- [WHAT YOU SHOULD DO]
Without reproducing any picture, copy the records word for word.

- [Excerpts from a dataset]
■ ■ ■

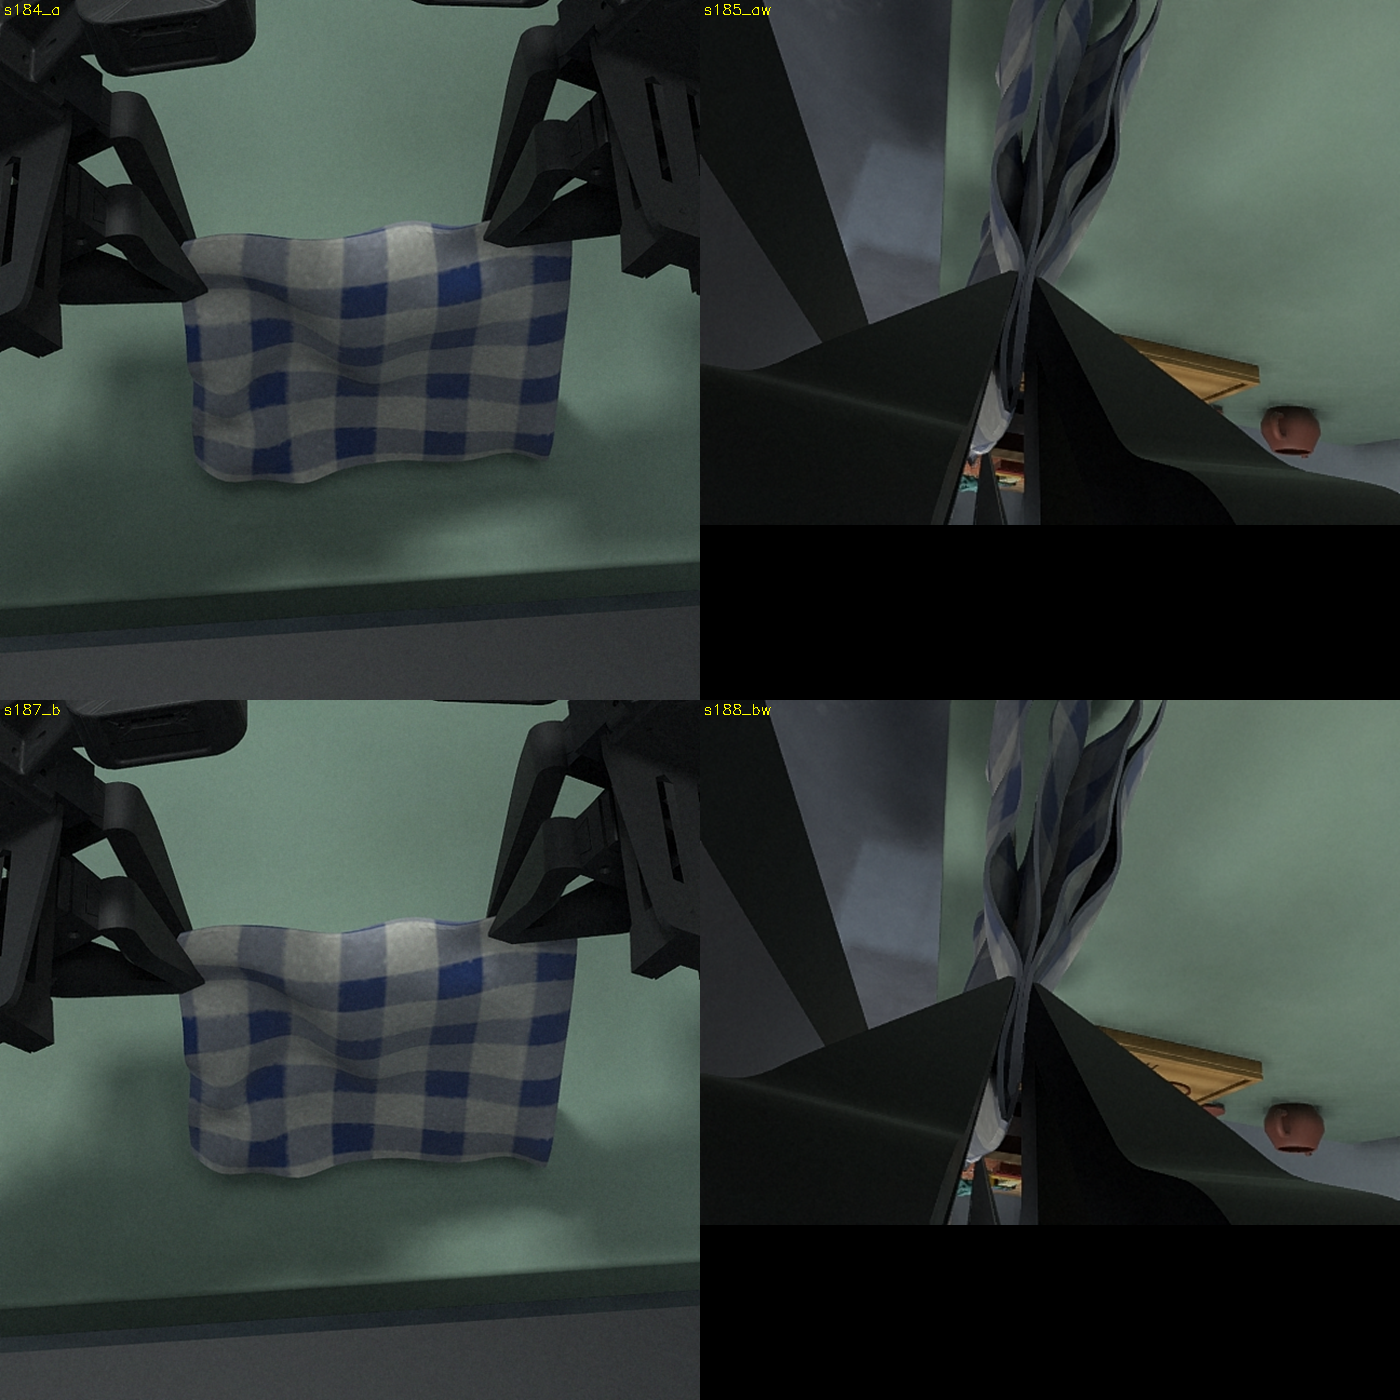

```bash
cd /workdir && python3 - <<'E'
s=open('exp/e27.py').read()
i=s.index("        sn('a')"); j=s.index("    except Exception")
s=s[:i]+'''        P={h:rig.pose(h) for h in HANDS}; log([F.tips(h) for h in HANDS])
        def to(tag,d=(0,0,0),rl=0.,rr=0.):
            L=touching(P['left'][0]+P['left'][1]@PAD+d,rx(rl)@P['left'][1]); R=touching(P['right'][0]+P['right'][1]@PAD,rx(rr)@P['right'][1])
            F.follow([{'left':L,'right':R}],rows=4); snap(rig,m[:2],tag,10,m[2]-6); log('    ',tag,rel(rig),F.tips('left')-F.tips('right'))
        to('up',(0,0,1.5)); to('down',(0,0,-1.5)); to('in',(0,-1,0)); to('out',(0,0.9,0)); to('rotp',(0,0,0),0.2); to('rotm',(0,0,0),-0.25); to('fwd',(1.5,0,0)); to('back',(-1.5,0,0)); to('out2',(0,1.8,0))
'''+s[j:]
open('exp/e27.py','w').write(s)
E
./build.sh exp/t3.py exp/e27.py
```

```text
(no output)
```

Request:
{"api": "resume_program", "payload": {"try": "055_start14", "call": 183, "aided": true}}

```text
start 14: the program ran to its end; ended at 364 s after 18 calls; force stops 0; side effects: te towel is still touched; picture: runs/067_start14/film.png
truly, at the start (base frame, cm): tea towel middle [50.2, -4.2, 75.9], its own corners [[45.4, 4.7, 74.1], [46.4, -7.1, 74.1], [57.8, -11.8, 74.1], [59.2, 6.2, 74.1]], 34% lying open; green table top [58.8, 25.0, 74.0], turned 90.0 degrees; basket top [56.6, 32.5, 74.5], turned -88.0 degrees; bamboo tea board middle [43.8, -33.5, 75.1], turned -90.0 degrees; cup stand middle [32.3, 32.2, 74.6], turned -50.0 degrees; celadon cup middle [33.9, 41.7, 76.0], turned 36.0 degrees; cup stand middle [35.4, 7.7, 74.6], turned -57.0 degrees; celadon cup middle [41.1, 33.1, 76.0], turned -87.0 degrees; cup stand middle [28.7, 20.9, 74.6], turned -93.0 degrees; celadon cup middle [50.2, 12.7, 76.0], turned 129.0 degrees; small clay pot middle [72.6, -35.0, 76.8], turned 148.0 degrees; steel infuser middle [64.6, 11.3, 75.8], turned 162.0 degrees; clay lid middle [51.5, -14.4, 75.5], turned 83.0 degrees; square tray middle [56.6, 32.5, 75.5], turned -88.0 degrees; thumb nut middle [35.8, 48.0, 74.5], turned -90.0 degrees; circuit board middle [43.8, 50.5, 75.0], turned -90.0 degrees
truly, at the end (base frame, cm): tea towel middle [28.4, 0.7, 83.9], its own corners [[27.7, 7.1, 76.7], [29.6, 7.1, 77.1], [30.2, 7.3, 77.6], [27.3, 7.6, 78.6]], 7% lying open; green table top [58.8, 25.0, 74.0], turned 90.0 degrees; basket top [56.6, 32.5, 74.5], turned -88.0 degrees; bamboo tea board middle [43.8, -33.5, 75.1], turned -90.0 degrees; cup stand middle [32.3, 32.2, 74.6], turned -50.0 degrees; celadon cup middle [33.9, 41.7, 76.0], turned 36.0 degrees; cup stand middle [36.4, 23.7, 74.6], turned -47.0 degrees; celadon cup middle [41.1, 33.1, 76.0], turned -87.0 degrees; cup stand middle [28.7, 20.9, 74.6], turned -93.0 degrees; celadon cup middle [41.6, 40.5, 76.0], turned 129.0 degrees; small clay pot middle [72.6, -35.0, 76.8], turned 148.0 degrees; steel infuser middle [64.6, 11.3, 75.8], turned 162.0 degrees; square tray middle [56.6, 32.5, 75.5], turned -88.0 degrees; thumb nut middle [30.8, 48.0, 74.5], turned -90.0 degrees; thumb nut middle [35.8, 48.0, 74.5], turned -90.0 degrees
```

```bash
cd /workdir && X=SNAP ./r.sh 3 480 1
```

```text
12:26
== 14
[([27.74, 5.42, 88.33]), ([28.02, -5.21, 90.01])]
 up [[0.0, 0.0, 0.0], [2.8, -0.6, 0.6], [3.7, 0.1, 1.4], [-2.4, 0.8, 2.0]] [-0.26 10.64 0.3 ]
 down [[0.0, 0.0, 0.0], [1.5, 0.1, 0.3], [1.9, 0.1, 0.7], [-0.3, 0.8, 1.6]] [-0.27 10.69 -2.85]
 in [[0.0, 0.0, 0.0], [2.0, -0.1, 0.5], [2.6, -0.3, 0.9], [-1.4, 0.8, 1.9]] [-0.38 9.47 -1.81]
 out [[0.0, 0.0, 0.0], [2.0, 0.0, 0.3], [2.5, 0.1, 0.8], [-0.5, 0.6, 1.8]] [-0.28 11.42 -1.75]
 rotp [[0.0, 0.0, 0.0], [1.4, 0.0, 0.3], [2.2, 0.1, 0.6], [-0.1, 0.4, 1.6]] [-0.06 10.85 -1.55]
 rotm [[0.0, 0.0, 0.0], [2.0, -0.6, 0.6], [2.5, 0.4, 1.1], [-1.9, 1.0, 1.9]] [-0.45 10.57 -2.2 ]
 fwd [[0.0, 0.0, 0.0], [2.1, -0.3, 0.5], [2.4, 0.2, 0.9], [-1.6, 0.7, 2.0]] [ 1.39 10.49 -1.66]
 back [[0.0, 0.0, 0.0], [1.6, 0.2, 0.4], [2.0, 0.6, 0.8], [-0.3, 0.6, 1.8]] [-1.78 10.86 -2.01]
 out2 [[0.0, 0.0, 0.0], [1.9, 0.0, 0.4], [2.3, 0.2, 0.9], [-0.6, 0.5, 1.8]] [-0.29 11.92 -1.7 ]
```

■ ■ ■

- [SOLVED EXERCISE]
```bash
cd /workdir && python3 - <<'E'
s=open('exp/e27.py').read()
i=s.index("        sn('a')"); j=s.index("    except Exception")
s=s[:i]+'''        P={h:rig.pose(h) for h in HANDS}; log([F.tips(h) for h in HANDS])
        def to(tag,d=(0,0,0),rl=0.,rr=0.):
            L=touching(P['left'][0]+P['left'][1]@PAD+d,rx(rl)@P['left'][1]); R=touching(P['right'][0]+P['right'][1]@PAD,rx(rr)@P['right'][1])
            F.follow([{'left':L,'right':R}],rows=4); snap(rig,m[:2],tag,10,m[2]-6); log('    ',tag,rel(rig),F.tips('left')-F.tips('right'))
        to('up',(0,0,1.5)); to('down',(0,0,-1.5)); to('in',(0,-1,0)); to('out',(0,0.9,0)); to('rotp',(0,0,0),0.2); to('rotm',(0,0,0),-0.25); to('fwd',(1.5,0,0)); to('back',(-1.5,0,0)); to('out2',(0,1.8,0))
'''+s[j:]
open('exp/e27.py','w').write(s)
E
./build.sh exp/t3.py exp/e27.py
```

```text
(no output)
```

Request:
{"api": "resume_program", "payload": {"try": "055_start14", "call": 183, "aided": true}}

```text
start 14: the program ran to its end; ended at 364 s after 18 calls; force stops 0; side effects: te towel is still touched; picture: runs/067_start14/film.png
truly, at the start (base frame, cm): tea towel middle [50.2, -4.2, 75.9], its own corners [[45.4, 4.7, 74.1], [46.4, -7.1, 74.1], [57.8, -11.8, 74.1], [59.2, 6.2, 74.1]], 34% lying open; green table top [58.8, 25.0, 74.0], turned 90.0 degrees; basket top [56.6, 32.5, 74.5], turned -88.0 degrees; bamboo tea board middle [43.8, -33.5, 75.1], turned -90.0 degrees; cup stand middle [32.3, 32.2, 74.6], turned -50.0 degrees; celadon cup middle [33.9, 41.7, 76.0], turned 36.0 degrees; cup stand middle [35.4, 7.7, 74.6], turned -57.0 degrees; celadon cup middle [41.1, 33.1, 76.0], turned -87.0 degrees; cup stand middle [28.7, 20.9, 74.6], turned -93.0 degrees; celadon cup middle [50.2, 12.7, 76.0], turned 129.0 degrees; small clay pot middle [72.6, -35.0, 76.8], turned 148.0 degrees; steel infuser middle [64.6, 11.3, 75.8], turned 162.0 degrees; clay lid middle [51.5, -14.4, 75.5], turned 83.0 degrees; square tray middle [56.6, 32.5, 75.5], turned -88.0 degrees; thumb nut middle [35.8, 48.0, 74.5], turned -90.0 degrees; circuit board middle [43.8, 50.5, 75.0], turned -90.0 degrees
truly, at the end (base frame, cm): tea towel middle [28.4, 0.7, 83.9], its own corners [[27.7, 7.1, 76.7], [29.6, 7.1, 77.1], [30.2, 7.3, 77.6], [27.3, 7.6, 78.6]], 7% lying open; green table top [58.8, 25.0, 74.0], turned 90.0 degrees; basket top [56.6, 32.5, 74.5], turned -88.0 degrees; bamboo tea board middle [43.8, -33.5, 75.1], turned -90.0 degrees; cup stand middle [32.3, 32.2, 74.6], turned -50.0 degrees; celadon cup middle [33.9, 41.7, 76.0], turned 36.0 degrees; cup stand middle [36.4, 23.7, 74.6], turned -47.0 degrees; celadon cup middle [41.1, 33.1, 76.0], turned -87.0 degrees; cup stand middle [28.7, 20.9, 74.6], turned -93.0 degrees; celadon cup middle [41.6, 40.5, 76.0], turned 129.0 degrees; small clay pot middle [72.6, -35.0, 76.8], turned 148.0 degrees; steel infuser middle [64.6, 11.3, 75.8], turned 162.0 degrees; square tray middle [56.6, 32.5, 75.5], turned -88.0 degrees; thumb nut middle [30.8, 48.0, 74.5], turned -90.0 degrees; thumb nut middle [35.8, 48.0, 74.5], turned -90.0 degrees
```

```bash
cd /workdir && X=SNAP ./r.sh 3 480 1
```

```text
12:26
== 14
[([27.74, 5.42, 88.33]), ([28.02, -5.21, 90.01])]
 up [[0.0, 0.0, 0.0], [2.8, -0.6, 0.6], [3.7, 0.1, 1.4], [-2.4, 0.8, 2.0]] [-0.26 10.64 0.3 ]
 down [[0.0, 0.0, 0.0], [1.5, 0.1, 0.3], [1.9, 0.1, 0.7], [-0.3, 0.8, 1.6]] [-0.27 10.69 -2.85]
 in [[0.0, 0.0, 0.0], [2.0, -0.1, 0.5], [2.6, -0.3, 0.9], [-1.4, 0.8, 1.9]] [-0.38 9.47 -1.81]
 out [[0.0, 0.0, 0.0], [2.0, 0.0, 0.3], [2.5, 0.1, 0.8], [-0.5, 0.6, 1.8]] [-0.28 11.42 -1.75]
 rotp [[0.0, 0.0, 0.0], [1.4, 0.0, 0.3], [2.2, 0.1, 0.6], [-0.1, 0.4, 1.6]] [-0.06 10.85 -1.55]
 rotm [[0.0, 0.0, 0.0], [2.0, -0.6, 0.6], [2.5, 0.4, 1.1], [-1.9, 1.0, 1.9]] [-0.45 10.57 -2.2 ]
 fwd [[0.0, 0.0, 0.0], [2.1, -0.3, 0.5], [2.4, 0.2, 0.9], [-1.6, 0.7, 2.0]] [ 1.39 10.49 -1.66]
 back [[0.0, 0.0, 0.0], [1.6, 0.2, 0.4], [2.0, 0.6, 0.8], [-0.3, 0.6, 1.8]] [-1.78 10.86 -2.01]
 out2 [[0.0, 0.0, 0.0], [1.9, 0.0, 0.4], [2.3, 0.2, 0.9], [-0.6, 0.5, 1.8]] [-0.29 11.92 -1.7 ]
```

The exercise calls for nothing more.